For new entrants, this is often the fastest route: start with the required theory modules, complete assessments, secure certificates or course completion records as applicable, then finish any remaining practical elements according to the course approval pathway. Marine Pro Academy is built around that reality, giving seafarers a way to start immediately without waiting for classroom availability.
How to choose the right first STCW course without wasting money
Start with the job you want, not the course catalog. A cruise hotel department role, an engine cadet track, and an offshore support job can all lead to slightly different training sequences even though they share the same basic safety core.
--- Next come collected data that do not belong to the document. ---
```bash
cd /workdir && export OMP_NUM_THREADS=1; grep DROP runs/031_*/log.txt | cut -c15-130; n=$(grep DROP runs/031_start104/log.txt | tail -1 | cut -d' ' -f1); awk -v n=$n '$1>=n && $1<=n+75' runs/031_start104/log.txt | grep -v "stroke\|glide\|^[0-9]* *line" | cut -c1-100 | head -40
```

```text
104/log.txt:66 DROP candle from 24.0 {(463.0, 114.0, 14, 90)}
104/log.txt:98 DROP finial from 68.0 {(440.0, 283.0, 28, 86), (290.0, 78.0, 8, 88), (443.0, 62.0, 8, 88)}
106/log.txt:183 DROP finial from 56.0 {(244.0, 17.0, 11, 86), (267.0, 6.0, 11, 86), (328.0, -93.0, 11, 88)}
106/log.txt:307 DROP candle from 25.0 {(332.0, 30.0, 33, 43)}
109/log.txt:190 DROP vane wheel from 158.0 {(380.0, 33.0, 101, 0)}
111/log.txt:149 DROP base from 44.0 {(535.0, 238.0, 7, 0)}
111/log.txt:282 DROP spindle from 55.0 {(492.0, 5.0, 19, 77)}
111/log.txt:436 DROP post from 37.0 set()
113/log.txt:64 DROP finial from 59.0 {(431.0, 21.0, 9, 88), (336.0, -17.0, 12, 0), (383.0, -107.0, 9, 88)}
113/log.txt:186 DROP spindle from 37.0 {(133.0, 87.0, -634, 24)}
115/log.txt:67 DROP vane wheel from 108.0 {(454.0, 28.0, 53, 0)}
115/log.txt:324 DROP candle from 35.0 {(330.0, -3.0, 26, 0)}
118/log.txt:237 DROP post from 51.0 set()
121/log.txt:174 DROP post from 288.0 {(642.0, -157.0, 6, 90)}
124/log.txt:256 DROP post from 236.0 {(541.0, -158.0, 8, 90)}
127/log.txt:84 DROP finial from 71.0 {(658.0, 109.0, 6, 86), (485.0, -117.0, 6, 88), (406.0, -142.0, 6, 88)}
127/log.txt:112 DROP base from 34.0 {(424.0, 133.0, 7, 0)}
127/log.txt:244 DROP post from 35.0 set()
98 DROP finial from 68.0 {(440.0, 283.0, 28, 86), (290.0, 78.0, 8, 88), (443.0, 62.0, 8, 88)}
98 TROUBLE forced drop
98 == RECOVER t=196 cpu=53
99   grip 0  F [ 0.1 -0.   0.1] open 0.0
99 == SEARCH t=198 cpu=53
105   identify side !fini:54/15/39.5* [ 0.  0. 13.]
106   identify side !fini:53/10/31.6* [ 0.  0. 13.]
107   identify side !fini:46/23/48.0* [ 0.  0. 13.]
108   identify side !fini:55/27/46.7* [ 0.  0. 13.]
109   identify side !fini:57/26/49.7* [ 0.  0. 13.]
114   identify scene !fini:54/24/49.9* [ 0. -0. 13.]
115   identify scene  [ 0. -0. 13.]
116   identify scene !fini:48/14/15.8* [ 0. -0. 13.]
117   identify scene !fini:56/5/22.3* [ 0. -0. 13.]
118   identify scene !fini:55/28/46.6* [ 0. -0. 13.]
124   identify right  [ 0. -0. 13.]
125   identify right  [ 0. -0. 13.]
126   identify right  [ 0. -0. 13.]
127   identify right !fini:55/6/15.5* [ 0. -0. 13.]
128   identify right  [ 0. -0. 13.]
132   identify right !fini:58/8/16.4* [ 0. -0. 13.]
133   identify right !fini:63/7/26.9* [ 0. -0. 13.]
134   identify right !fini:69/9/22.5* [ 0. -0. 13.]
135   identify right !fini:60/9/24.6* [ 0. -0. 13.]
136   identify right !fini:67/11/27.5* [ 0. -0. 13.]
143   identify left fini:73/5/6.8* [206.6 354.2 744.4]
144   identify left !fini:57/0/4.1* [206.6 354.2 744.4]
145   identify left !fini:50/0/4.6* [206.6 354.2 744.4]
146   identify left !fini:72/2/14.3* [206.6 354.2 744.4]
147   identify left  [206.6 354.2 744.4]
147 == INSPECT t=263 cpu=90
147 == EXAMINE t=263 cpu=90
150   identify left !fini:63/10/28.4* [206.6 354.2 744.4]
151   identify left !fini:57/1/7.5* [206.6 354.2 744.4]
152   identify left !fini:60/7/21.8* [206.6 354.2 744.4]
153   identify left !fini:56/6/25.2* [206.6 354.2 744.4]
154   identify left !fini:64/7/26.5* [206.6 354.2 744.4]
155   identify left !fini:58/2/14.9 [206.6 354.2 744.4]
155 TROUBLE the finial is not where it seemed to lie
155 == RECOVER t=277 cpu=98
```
Next, check whether the employer asks for only BST, BST plus Security Awareness, or a larger package. Some candidates buy individual modules to keep initial costs low. That can work if you only need one or two certificates immediately. Others save time by taking a bundled package that matches the standard hiring path for entry-level seafarers.
The trade-off is simple. Individual modules offer flexibility. Bundles usually offer better progression and fewer administrative gaps. If you know you will need the full set for employment, taking the complete starter package is often the cleaner route.
Common mistakes new seafarers make
The biggest mistake is assuming there is one universal first course for every person at sea. There is a standard pathway, but maritime compliance is role-based. Always match training to the vessel function and position.
The second mistake is delaying BST because another course seems easier or cheaper. If your goal is employability, the core safety modules usually give you the strongest starting point.
The third mistake is ignoring sequence. Taking advanced or specialized courses before the basic safety foundation can leave you with certificates that do not solve your immediate hiring barrier.
The most practical answer for job seekers
If you are still asking which STCW course is required first, use this rule: begin with Basic Safety Training unless an employer, crewing agency, or vessel-specific requirement tells you to add security or passenger-vessel training at the same stage.
That approach fits most new seafarers because it aligns with international safety expectations, supports faster onboarding, and avoids spending money on specialist courses too early. Once BST is in place, it becomes much easier to build the rest of your training profile in the right order.
A good first move in maritime training is not the course with the longest title. It is the one that clears your path to embarkation, keeps you compliant, and gets you ready for real shipboard work from day one.